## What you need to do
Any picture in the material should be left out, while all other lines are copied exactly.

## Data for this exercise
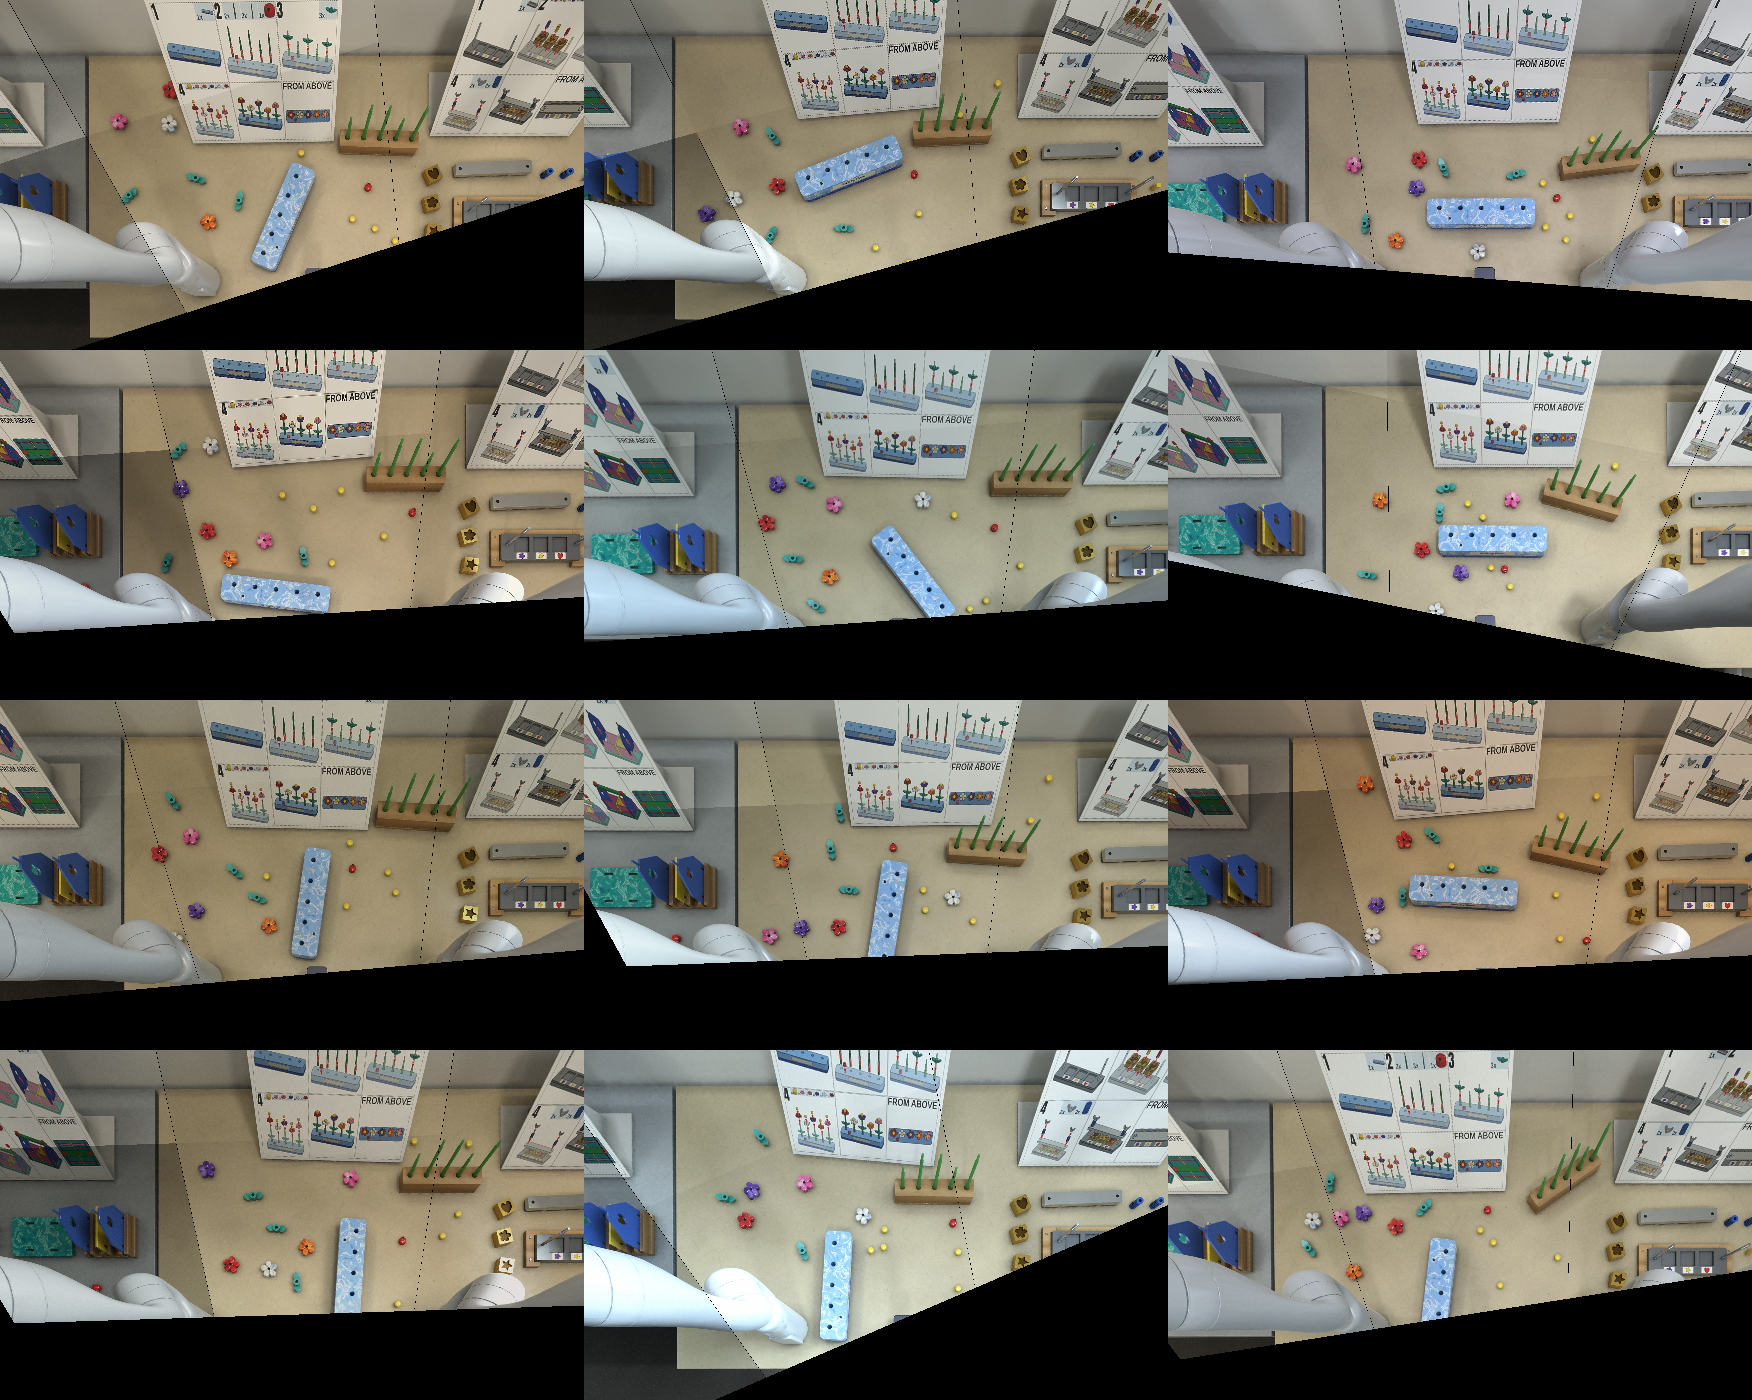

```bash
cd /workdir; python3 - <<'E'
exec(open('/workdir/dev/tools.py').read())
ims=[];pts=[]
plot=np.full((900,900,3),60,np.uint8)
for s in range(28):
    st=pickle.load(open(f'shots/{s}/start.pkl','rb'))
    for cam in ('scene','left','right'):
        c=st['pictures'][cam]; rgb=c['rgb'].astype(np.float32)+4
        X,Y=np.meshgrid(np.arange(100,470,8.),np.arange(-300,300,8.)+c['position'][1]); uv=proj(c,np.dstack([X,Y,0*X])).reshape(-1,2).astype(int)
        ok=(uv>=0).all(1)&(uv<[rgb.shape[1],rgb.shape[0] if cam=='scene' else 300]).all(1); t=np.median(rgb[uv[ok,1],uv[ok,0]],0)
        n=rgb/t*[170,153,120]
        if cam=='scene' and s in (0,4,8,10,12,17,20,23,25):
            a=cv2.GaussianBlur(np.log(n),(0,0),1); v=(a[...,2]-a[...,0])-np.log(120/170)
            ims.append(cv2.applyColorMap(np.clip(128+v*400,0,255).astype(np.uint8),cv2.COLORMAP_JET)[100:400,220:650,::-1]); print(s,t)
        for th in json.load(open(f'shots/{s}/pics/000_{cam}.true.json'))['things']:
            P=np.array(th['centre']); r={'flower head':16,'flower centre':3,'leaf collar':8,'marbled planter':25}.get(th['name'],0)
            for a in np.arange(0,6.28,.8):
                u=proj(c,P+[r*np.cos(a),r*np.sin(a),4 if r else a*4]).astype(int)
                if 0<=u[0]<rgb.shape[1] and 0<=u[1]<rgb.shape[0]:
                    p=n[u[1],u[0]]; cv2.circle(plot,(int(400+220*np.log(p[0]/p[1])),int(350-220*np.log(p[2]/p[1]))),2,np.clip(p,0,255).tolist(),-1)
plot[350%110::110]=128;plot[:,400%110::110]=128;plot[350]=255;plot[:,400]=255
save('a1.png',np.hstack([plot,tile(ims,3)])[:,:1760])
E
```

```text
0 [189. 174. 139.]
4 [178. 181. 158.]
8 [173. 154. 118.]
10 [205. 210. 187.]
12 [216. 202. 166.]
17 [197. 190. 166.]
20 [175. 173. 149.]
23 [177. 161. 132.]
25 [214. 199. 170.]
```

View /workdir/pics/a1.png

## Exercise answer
```bash
cd /workdir; python3 - <<'E'
exec(open('/workdir/dev/tools.py').read())
ims=[];pts=[]
plot=np.full((900,900,3),60,np.uint8)
for s in range(28):
    st=pickle.load(open(f'shots/{s}/start.pkl','rb'))
    for cam in ('scene','left','right'):
        c=st['pictures'][cam]; rgb=c['rgb'].astype(np.float32)+4
        X,Y=np.meshgrid(np.arange(100,470,8.),np.arange(-300,300,8.)+c['position'][1]); uv=proj(c,np.dstack([X,Y,0*X])).reshape(-1,2).astype(int)
        ok=(uv>=0).all(1)&(uv<[rgb.shape[1],rgb.shape[0] if cam=='scene' else 300]).all(1); t=np.median(rgb[uv[ok,1],uv[ok,0]],0)
        n=rgb/t*[170,153,120]
        if cam=='scene' and s in (0,4,8,10,12,17,20,23,25):
            a=cv2.GaussianBlur(np.log(n),(0,0),1); v=(a[...,2]-a[...,0])-np.log(120/170)
            ims.append(cv2.applyColorMap(np.clip(128+v*400,0,255).astype(np.uint8),cv2.COLORMAP_JET)[100:400,220:650,::-1]); print(s,t)
        for th in json.load(open(f'shots/{s}/pics/000_{cam}.true.json'))['things']:
            P=np.array(th['centre']); r={'flower head':16,'flower centre':3,'leaf collar':8,'marbled planter':25}.get(th['name'],0)
            for a in np.arange(0,6.28,.8):
                u=proj(c,P+[r*np.cos(a),r*np.sin(a),4 if r else a*4]).astype(int)
                if 0<=u[0]<rgb.shape[1] and 0<=u[1]<rgb.shape[0]:
                    p=n[u[1],u[0]]; cv2.circle(plot,(int(400+220*np.log(p[0]/p[1])),int(350-220*np.log(p[2]/p[1]))),2,np.clip(p,0,255).tolist(),-1)
plot[350%110::110]=128;plot[:,400%110::110]=128;plot[350]=255;plot[:,400]=255
save('a1.png',np.hstack([plot,tile(ims,3)])[:,:1760])
E
```

```text
0 [189. 174. 139.]
4 [178. 181. 158.]
8 [173. 154. 118.]
10 [205. 210. 187.]
12 [216. 202. 166.]
17 [197. 190. 166.]
20 [175. 173. 149.]
23 [177. 161. 132.]
25 [214. 199. 170.]
```

View /workdir/pics/a1.png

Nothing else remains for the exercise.